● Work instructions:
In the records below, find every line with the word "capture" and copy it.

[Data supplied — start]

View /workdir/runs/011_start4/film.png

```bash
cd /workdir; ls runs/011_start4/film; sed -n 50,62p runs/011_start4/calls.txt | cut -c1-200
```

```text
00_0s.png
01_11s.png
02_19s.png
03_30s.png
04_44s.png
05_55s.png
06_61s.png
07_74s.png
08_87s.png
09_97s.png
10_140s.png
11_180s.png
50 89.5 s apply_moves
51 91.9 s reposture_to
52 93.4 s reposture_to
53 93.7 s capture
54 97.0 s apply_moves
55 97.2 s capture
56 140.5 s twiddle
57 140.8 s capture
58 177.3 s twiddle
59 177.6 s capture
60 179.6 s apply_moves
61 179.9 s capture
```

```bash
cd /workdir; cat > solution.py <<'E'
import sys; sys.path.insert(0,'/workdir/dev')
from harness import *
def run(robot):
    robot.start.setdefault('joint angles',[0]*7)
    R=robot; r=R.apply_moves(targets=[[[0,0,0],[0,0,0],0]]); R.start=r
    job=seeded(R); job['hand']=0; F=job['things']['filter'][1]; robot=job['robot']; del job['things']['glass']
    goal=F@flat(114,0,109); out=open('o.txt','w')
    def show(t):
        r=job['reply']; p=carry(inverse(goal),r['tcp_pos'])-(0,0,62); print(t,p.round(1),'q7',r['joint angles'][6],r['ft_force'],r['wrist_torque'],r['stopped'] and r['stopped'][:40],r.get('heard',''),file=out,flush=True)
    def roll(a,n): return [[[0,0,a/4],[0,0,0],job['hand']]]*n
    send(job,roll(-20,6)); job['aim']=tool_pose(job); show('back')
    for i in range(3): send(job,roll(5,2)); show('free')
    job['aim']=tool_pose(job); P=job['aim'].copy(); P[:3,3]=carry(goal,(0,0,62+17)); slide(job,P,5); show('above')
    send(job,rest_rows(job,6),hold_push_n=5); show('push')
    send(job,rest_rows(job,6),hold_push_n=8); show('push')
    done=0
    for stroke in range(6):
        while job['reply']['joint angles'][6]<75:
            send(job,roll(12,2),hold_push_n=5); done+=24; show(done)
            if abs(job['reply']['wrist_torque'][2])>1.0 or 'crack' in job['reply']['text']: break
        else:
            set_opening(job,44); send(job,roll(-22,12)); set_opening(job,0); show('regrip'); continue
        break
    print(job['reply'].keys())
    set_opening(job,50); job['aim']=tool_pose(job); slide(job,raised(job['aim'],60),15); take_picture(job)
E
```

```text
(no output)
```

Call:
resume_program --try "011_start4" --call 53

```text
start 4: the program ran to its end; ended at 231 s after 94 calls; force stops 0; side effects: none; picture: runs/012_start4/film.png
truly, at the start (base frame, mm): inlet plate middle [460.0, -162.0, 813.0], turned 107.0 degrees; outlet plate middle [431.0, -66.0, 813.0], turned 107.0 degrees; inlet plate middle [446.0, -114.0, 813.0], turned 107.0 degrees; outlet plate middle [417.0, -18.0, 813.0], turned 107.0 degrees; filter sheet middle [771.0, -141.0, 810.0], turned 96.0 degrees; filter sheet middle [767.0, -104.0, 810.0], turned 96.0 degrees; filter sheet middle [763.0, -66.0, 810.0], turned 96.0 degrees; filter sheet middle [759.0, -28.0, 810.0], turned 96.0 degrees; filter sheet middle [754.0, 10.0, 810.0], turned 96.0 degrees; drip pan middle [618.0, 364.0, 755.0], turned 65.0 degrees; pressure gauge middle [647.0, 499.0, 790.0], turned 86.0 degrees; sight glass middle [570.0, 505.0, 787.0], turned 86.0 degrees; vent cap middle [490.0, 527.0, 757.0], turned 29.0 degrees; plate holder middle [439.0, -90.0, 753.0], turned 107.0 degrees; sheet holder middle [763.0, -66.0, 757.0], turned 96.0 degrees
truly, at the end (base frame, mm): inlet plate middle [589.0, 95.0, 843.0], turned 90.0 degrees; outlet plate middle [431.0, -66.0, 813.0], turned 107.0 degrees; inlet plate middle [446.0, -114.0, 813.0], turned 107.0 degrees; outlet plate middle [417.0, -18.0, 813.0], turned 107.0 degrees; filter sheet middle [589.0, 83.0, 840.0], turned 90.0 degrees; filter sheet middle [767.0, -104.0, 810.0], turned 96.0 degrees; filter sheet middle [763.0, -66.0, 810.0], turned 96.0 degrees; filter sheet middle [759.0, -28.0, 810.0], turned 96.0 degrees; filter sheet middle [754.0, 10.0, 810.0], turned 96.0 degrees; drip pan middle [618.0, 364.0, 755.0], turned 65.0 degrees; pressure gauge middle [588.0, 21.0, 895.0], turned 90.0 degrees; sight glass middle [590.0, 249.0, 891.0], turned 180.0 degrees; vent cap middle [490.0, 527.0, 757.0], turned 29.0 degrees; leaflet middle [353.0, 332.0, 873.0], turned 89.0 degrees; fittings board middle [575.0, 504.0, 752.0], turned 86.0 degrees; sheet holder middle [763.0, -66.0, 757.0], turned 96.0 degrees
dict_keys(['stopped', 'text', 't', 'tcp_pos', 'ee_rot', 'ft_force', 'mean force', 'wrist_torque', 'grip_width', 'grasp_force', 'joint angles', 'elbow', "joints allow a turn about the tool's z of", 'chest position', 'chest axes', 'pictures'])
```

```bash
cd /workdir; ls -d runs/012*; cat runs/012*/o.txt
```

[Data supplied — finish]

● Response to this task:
53 93.7 s capture
55 97.2 s capture
57 140.8 s capture
59 177.6 s capture
61 179.9 s capture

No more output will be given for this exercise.